We’ve made it easy for you to manage prompts with batch actions. Different ways you can select multiple prompts:
  • Click checkboxes next to individual prompts.
  • Hold Shift and click to select several prompts.
  • Tick the checkbox in the top row to select all prompts on the page.
Use search to filter prompts before selecting for easier bulk actions.
In each tab, you’ll find these available batch actions: From Active tab:
  • Assign Tags: Add tags to multiple prompts simultaneously.
  • Assign Topics: Move prompts to different topics (one topic per prompt).
  • Deactivate: Turn multiple prompts inactive while still preserving data.
From Inactive tab:
  • Assign Tags and Topics: Same as above.
  • Activate: Restore prompts to active status.
  • Delete: Permanently remove prompts and all associated data. Only use if absolutely necessary.
Understanding prompt states:
  • Active: We run the prompt against AI models once a day and include it in analytics.
  • Inactive: We don’t run it anymore but keep all chat history and sources in analytics.
  • Deleted: We remove everything associated with that prompt and act like it never existed.

Add your tags and topics

Add Tags And Topics Gi Both tags and topics help you organize prompts, but they work differently and serve complementary purposes. Tags let you add multiple labels for analysis, while topics group prompts into folders and generate better prompt suggestions based on your chosen topics.

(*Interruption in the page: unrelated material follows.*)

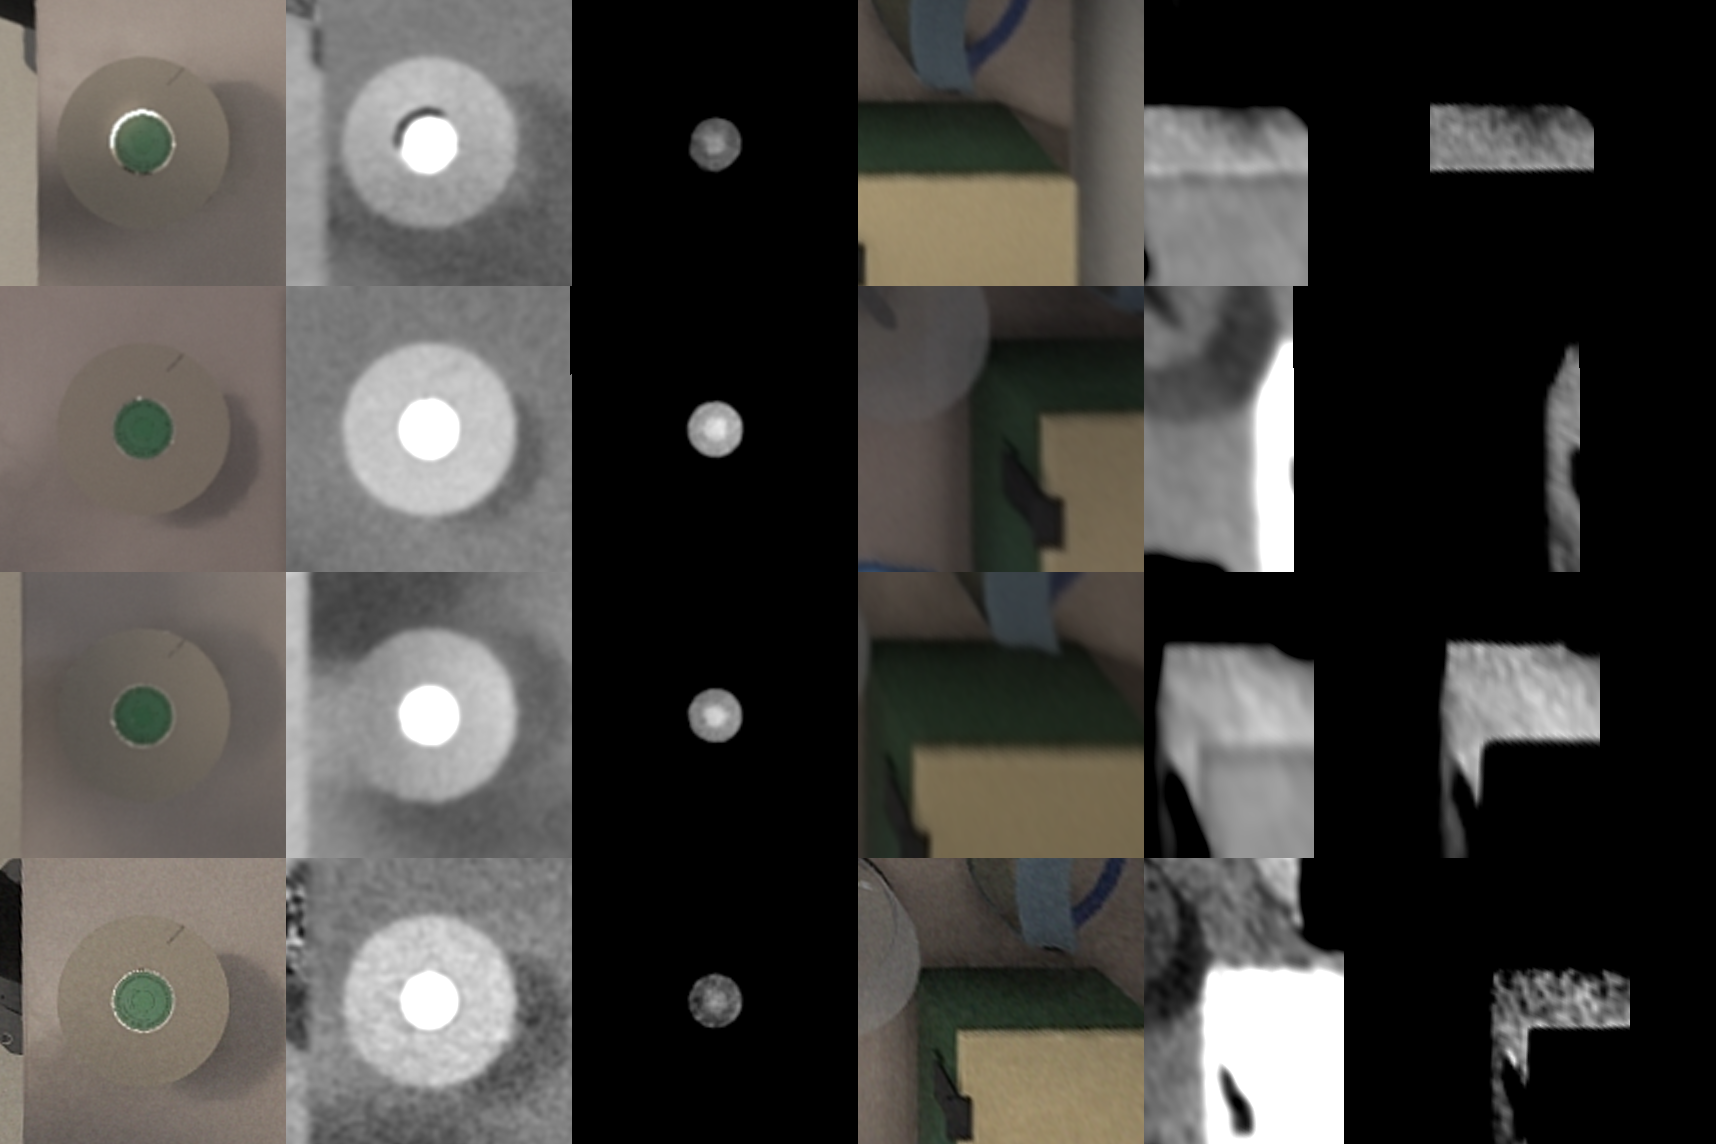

Understanding tags vs topics

Tags: One prompt can have multiple tags. For example: “email-marketing,” “enterprise,” “decision-stage,” “q4-campaign.” Tags give you flexible categorization for analysis:
  • Filter by single tags or combinations (with AND/OR conditions)
  • Compare performance across categories
  • Export data by tag groups
  • Handle overlapping attributes (one prompt can be both “enterprise” and “decision-stage”)
Topics: Each prompt can belong to only one topic. For example: “CRM Software,” “Email Marketing Tools,” “Project Management.” When you view your prompts, you’ll see them grouped by topics. Each prompt within that topic might have several tags (or no tags). Prompts without topics show under No Topic folder. Using topics, you can:
  • Track visibility at the topic level.
  • Generate new prompt variations based on topics.
  • Filter and segment prompts more effectively.
TLDR: Tags vs Topics
  • Tags: Multiple per prompt, flexible filtering (like Gmail labels).
  • Topics: One per prompt, visual folders (like file folders).